Gibson, Tiffany in 'Mega Python vs. Gatoroid'
Merrick-raised Gibson ("Only in My Dreams") plays an environmental activist who stages snake jailbreaks, with fetish-y close-ups of reptiles wriggling to freedom in the nearby Everglades.
Tiffany ("I Think We're Alone Now") is the local sheriff who freaks when freed pythons mutate into jumbo monsters and devour living things, including some close to her heart. She decides to pump up local gators with nasty 'roids even football players won't take. Before you can say "food fight," giant gators and colossal pythons run amok, upchucking various body parts of various species.
The movie seems most concerned about a dog named Bubba.
MY SAY "The snakes . . . they ruin everything!" whines Tiffany, now 39, and still as overmatched here as she was in her '80s rivalry with music multithreat Gibson. "You are gonna get it, you gator-baiting -- !" shrieks Gibson, 40, in just one of many lip-smacking B-movie rants. (Guess all that Broadway experience pays off.)
Director Mary Lambert knows how to make schlock ("Pet Sematary").

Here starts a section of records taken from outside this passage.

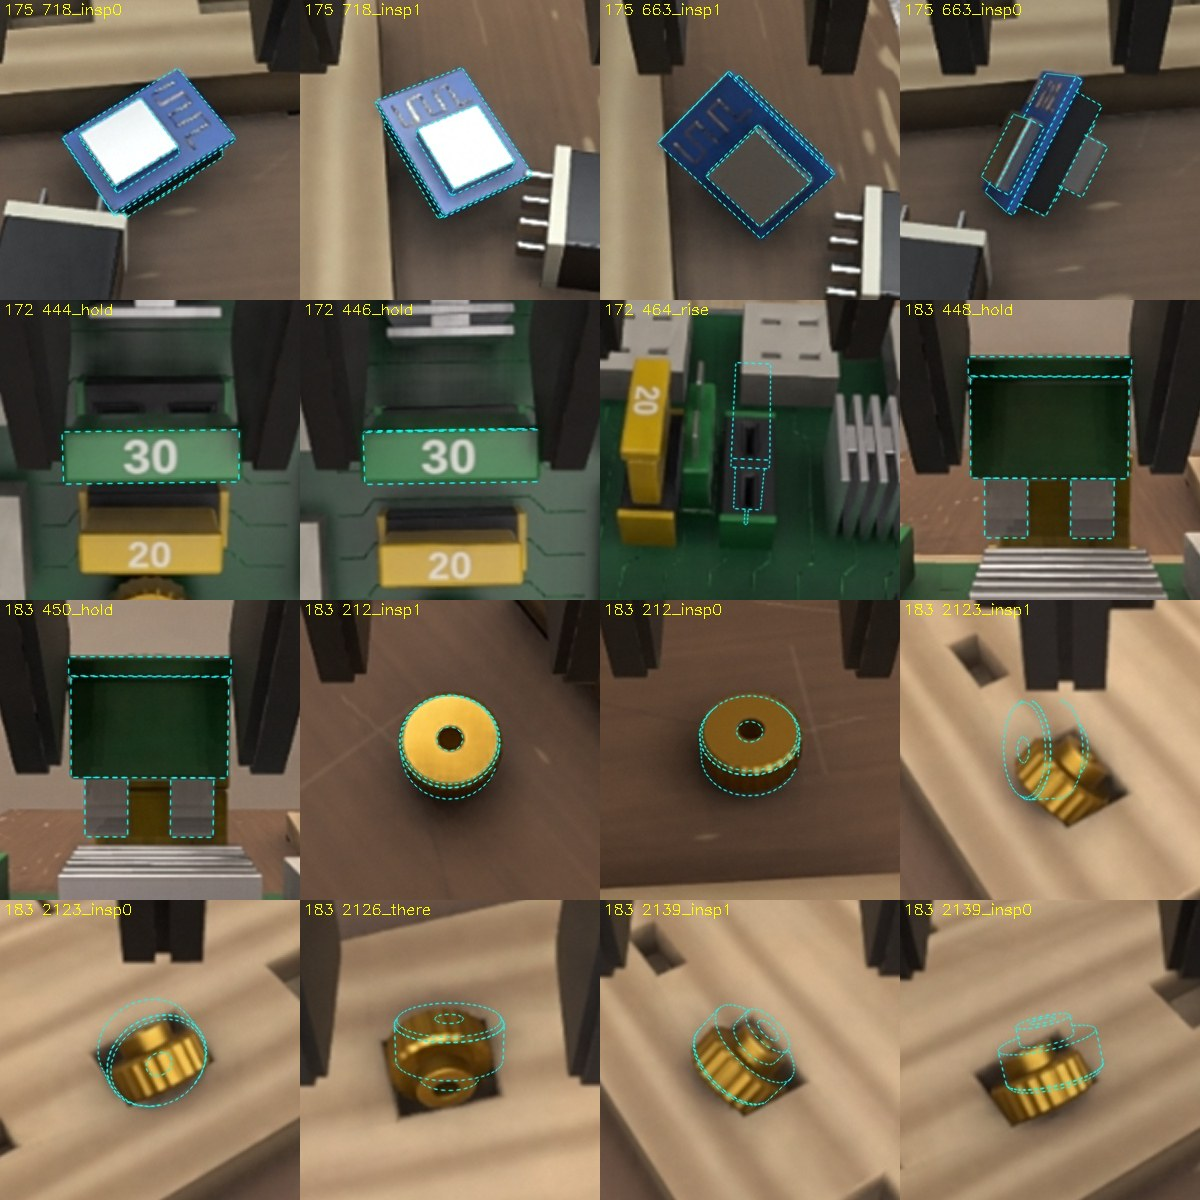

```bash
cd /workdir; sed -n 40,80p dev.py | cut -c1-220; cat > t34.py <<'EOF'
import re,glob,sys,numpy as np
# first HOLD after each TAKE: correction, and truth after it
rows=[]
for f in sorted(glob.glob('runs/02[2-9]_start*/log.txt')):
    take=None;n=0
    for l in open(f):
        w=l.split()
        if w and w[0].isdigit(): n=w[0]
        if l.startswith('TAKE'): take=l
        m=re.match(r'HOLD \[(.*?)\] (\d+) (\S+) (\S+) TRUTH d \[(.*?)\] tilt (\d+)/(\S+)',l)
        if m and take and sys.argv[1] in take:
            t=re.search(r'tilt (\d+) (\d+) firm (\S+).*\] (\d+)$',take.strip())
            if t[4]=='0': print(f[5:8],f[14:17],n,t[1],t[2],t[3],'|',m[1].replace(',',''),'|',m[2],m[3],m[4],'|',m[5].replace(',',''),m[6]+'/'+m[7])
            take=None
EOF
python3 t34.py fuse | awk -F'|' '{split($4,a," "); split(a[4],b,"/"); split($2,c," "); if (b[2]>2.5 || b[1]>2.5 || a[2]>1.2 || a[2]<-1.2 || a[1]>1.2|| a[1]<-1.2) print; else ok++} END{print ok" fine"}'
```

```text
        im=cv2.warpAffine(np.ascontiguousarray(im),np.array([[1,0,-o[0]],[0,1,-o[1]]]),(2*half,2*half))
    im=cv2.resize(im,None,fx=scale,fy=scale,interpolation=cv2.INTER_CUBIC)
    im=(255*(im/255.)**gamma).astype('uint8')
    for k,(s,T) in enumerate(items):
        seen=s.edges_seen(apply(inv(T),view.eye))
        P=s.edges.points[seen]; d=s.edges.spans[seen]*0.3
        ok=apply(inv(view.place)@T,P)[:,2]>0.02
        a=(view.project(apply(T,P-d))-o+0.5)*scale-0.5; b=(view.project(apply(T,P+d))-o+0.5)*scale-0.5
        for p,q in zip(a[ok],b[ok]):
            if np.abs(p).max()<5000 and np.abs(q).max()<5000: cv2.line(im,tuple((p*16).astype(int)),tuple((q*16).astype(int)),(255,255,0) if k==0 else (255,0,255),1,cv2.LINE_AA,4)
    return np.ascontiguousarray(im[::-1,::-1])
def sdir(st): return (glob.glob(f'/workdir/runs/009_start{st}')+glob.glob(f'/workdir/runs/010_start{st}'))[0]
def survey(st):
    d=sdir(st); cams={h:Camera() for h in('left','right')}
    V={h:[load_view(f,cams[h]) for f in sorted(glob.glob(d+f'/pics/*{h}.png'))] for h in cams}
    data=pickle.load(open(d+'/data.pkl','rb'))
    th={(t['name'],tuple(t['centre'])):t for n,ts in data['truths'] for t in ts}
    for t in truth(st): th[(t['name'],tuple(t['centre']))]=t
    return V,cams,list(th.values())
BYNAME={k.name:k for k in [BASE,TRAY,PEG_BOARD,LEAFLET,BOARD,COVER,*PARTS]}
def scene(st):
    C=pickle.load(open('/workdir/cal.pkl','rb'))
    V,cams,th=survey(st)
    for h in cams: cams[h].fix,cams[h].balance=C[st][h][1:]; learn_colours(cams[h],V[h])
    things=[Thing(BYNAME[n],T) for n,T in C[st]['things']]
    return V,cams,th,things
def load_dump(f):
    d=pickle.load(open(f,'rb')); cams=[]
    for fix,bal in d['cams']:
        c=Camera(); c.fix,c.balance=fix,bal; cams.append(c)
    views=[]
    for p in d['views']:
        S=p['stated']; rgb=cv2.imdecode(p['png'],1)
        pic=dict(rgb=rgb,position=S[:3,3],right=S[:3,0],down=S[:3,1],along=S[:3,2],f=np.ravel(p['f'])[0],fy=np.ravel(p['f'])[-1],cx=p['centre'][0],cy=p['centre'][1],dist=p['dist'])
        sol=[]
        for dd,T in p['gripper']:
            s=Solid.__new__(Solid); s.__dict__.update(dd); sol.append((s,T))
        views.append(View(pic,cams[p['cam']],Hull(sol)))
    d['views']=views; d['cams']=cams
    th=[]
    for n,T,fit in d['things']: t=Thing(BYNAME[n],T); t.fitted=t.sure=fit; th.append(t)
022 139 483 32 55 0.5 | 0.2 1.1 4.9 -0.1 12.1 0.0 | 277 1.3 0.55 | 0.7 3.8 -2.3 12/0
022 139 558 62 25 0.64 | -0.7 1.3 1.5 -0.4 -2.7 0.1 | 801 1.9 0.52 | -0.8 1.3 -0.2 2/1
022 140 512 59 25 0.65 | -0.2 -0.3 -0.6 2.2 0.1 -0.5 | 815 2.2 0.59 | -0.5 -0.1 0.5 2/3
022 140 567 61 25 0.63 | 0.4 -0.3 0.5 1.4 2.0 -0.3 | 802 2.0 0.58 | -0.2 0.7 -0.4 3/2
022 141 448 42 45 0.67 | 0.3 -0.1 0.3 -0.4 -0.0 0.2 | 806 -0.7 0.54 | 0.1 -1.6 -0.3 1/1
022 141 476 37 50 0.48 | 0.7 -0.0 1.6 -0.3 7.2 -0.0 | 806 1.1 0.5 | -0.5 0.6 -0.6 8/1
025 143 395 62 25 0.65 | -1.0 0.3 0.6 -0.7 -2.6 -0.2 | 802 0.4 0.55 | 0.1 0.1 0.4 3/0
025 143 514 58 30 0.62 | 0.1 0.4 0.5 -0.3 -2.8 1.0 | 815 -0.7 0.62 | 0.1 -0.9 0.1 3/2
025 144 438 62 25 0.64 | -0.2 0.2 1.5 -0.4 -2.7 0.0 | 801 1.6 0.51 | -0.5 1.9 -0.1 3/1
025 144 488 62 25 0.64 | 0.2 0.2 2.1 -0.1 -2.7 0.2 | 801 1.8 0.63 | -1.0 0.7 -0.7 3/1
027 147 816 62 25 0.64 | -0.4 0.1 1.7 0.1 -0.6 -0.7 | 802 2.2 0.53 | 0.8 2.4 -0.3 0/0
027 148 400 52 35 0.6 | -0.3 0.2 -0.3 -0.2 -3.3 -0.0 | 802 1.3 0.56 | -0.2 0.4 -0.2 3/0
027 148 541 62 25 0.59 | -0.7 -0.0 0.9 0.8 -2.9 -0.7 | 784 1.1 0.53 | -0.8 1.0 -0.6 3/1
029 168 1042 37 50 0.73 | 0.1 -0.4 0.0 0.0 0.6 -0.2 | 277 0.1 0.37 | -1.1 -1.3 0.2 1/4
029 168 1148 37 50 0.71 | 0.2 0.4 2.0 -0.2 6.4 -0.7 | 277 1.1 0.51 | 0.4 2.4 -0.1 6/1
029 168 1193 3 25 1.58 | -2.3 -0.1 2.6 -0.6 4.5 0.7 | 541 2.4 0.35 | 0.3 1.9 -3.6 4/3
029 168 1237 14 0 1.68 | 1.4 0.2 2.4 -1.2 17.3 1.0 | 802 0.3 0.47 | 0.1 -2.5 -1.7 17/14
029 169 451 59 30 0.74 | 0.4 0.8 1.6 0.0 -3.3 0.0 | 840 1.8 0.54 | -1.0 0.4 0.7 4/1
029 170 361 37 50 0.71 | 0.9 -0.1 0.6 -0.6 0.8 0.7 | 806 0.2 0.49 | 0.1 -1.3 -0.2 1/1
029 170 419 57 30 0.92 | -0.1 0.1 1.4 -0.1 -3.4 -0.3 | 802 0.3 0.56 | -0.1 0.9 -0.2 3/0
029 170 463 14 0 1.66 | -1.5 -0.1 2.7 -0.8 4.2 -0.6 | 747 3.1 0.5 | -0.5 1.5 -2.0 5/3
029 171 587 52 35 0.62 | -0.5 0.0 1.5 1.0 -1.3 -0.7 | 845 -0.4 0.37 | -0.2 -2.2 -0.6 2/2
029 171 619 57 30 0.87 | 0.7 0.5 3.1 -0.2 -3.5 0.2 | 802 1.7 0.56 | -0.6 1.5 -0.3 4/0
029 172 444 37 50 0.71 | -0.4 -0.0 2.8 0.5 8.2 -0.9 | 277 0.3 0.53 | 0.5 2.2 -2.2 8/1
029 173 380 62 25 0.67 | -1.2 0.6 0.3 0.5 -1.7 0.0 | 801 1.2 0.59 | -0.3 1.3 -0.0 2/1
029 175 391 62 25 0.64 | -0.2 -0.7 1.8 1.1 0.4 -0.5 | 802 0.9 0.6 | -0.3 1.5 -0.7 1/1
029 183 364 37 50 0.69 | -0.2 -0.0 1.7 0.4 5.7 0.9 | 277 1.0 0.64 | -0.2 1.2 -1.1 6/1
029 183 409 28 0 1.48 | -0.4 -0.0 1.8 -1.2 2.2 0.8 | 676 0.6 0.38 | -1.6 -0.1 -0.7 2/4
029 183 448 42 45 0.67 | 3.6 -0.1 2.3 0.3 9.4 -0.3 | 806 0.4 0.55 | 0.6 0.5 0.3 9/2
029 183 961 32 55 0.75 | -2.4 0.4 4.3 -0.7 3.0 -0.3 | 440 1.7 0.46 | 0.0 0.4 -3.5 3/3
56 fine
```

She hires veteran actors who take character parts seriously: Kathryn Joosten as the requisite sheriff's right hand, A Martinez as the exotic/ethnic expert called in to consult. They ground the story so the leads can mock their own song titles and have set-destroying girlfights. As monster goo spews all over town (there's way more goo than satisfying monster effects), beer bottles and tampons become lethal weapons. And, yes, a nuclear reactor is at risk. Unfortunately, Monkees icon Micky Dolenz (in a cameo as himself) does not sing.
BOTTOM LINE The movie's terrible. You wanted different? Just be grateful Eric Balfour ("Dinoshark") isn't in it.